90’lı yıllarda istikrarını koruyan Wong, 1997 yılında bir LGBT filmi olan Happy Together’ı çekti. Film büyük beğeni topladı ve Wong, Cannes Film Festivali’nde En İyi Yönetmen Ödülü’nü kazandı. Wong’un 3 yıl sonra çekimleri 15 ay süren In the Mood For Love filmi vizyona girdi.

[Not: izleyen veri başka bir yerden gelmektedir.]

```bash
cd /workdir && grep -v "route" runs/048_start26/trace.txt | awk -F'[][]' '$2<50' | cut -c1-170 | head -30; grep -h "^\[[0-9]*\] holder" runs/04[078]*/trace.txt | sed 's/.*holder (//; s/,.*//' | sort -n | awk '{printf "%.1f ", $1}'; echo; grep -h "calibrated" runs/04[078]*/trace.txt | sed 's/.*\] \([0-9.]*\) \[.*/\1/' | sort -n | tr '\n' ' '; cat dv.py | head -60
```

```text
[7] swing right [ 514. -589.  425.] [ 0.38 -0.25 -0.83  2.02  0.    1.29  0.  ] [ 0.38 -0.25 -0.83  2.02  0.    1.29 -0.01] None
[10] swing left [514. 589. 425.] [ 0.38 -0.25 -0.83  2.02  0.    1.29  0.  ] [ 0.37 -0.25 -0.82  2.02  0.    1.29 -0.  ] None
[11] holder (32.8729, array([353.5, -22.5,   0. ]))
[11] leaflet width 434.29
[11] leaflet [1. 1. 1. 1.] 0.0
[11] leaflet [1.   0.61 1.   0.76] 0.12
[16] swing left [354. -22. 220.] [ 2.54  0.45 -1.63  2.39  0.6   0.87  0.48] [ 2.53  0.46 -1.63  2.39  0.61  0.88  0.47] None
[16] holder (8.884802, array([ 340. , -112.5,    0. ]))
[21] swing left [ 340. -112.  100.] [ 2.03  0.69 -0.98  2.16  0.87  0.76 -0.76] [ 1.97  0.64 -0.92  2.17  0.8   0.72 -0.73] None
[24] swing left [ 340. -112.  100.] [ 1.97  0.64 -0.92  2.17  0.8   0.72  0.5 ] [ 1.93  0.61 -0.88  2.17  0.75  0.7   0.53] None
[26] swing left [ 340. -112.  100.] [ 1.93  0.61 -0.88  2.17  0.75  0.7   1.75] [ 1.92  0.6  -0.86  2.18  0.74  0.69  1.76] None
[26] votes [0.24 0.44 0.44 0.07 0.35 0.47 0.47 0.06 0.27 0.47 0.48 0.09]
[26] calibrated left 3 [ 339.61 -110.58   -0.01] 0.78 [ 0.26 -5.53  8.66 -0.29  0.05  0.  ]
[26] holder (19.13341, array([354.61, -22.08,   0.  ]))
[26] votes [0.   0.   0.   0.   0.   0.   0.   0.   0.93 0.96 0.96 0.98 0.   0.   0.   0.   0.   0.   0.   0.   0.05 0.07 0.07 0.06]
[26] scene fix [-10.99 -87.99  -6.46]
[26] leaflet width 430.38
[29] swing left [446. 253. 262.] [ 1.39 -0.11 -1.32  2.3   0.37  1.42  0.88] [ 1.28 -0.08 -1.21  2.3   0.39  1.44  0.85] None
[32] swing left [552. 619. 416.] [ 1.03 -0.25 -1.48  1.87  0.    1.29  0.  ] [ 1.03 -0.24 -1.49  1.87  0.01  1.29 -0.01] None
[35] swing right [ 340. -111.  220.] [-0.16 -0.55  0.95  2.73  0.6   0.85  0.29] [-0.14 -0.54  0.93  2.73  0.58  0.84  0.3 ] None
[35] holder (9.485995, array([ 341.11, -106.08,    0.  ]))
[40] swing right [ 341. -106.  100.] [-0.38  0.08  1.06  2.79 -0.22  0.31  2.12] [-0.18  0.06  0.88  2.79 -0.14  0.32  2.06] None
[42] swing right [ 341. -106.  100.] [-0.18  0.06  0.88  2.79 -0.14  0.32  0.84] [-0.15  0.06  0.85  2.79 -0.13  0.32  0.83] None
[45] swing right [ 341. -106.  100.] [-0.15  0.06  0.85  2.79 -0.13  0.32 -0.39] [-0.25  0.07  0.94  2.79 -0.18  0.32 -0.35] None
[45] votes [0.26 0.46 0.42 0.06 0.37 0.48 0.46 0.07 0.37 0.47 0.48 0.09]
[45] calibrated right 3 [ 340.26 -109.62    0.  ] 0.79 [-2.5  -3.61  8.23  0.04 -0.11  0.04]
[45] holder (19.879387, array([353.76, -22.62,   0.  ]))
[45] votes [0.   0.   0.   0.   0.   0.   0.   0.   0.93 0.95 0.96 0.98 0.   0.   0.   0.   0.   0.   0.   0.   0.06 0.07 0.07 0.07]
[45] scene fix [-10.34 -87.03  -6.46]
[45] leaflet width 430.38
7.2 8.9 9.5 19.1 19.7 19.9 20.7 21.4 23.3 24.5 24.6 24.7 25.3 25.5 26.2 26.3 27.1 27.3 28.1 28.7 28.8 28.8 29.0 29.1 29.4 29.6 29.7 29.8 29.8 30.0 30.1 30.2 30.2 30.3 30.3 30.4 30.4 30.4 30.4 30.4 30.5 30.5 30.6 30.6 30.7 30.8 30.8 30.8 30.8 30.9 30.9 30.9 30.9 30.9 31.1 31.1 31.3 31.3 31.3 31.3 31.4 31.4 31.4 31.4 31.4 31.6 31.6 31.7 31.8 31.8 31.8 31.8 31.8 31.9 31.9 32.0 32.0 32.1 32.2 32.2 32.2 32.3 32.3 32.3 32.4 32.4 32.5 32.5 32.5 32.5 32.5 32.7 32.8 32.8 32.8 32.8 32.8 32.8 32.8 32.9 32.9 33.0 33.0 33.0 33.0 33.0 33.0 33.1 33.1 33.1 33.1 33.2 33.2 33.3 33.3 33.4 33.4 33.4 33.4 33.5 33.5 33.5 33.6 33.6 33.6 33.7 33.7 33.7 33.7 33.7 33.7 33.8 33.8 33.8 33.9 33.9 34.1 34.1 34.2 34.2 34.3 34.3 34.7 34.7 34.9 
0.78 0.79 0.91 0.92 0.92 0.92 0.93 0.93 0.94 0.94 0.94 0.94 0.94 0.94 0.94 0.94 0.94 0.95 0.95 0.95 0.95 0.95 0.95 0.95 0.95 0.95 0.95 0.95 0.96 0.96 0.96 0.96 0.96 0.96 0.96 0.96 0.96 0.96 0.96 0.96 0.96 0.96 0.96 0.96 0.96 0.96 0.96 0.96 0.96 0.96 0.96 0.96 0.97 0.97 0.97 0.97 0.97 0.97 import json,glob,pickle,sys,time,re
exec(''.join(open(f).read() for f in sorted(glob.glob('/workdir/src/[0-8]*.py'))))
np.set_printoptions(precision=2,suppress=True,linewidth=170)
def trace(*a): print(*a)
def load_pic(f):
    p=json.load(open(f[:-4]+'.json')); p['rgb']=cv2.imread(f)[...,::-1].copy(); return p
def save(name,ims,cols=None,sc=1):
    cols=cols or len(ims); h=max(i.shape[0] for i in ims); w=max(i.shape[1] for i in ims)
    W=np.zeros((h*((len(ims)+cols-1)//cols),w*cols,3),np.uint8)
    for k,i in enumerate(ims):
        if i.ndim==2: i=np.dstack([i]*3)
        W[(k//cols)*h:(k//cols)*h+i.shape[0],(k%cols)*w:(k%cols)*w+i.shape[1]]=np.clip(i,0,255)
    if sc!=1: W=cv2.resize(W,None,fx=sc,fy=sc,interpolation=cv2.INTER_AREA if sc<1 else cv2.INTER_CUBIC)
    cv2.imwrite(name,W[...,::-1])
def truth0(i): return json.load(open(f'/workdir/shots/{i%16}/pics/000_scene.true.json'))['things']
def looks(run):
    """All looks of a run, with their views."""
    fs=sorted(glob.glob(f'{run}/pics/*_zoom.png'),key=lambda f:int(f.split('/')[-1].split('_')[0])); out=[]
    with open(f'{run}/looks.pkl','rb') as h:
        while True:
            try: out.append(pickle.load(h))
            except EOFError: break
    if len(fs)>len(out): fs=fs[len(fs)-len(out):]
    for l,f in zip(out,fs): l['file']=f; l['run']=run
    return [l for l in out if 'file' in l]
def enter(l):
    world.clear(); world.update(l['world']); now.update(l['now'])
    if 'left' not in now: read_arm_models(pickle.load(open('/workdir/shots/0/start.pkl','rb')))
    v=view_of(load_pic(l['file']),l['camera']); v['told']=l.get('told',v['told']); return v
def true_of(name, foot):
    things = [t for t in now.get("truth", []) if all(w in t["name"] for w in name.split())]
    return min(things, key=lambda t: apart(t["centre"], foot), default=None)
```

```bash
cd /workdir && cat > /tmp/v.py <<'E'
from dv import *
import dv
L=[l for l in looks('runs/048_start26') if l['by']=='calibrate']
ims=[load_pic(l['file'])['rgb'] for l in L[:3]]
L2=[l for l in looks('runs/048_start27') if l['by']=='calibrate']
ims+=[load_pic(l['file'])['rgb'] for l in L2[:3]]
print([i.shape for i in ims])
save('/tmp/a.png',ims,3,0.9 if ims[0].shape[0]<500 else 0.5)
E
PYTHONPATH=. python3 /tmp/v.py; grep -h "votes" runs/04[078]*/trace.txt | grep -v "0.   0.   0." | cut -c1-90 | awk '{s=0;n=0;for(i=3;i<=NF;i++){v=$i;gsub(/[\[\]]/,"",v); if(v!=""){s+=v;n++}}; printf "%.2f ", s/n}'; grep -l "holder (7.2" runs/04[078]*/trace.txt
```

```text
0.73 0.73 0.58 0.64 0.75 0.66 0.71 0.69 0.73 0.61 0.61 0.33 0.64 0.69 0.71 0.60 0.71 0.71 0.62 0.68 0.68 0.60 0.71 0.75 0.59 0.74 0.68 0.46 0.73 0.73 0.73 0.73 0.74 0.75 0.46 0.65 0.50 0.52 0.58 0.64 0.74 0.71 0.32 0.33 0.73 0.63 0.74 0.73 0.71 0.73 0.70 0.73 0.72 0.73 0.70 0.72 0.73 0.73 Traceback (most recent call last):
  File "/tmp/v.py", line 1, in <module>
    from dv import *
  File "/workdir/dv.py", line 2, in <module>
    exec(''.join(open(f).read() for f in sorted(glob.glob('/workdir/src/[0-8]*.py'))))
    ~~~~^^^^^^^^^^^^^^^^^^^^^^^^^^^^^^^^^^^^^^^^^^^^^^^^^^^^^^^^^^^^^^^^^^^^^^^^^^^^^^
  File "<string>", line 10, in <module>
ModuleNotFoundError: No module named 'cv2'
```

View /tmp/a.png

In the Mood For Love, Ulusal Film Eleştirmenleri Derneği tarafından En İyi Yabancı Film seçildi ve BAFTA tarafından aynı kategoride aday gösterildi.
Yaklaşık dört yıl süren çekimlerden sonra 2004 yılında “2046” filmi vizyona girmek için hazırdı. Wong Kar Wai, bu film ve sonraki çalışmaları ile uluslararası arenada boy gösterecekti. 2046, Wong’un bugüne kadarki en pahalı ve en uzun sürede çekilen projesiydi. Film Hong Kong’da ticari açıdan başarısız olsa da, Batılı eleştirmenlerin çoğu olumlu eleştiriler yaptı.
Daha sonra “El” adlı bölümünü çektiği, diğer bölümlerinde Michelangelo Antonioni ve Steven Soderbergh’in imzası olan Eros (2004), 61. Venedik Film Festivali’nde ilk gösterimini yaptı.
2007 yılında ise başrollerinde Norah Jones ve Jude Law’un oynadığı ve Rachel Weisz, Natalie Portman ve David Strathairn gibi ünlü oyuncuların rol aldığı Benim Aşk Pastam (My Blueberry Nights) filmi vizyona girdi.
Wong’un bir sonraki filmi, dövüş sanatları öğretmeni Ip Man’ın bir biyografisi olan The Grandmaster’dı. Filmin çekimleri 2009’da başladı ve 2013’te bitti. The Grandmaster, En İyi Film ve En İyi Yönetmen dahil 12 tane Hong Kong Film Ödülü kazandı. Ayrıca dünya çapında 64 milyon dolar hasılat yapan yapım, Wong’un en çok hasılat yapan filmi oldu.
Wong Kar Wai, Asya, Avrupa, Kuzey ve Güney Amerika’daki kuruluşlardan çeşitli ödüller ve adaylıklar aldı. 1997 yılında Happy Together filmi ile Cannes Film Festivali’nde En İyi Yönetmen Ödülü kazandı. The Grandmaster ile En İyi Yönetmen Dalında Asya Film Ödülü ve En İyi Film Dalında Hong Kong Film Ödülü’nün sahibi oldu. 2014’te ise Hindistan Uluslararası Film Festivali’nde Hayat Boyu Başarı Ödülü aldı.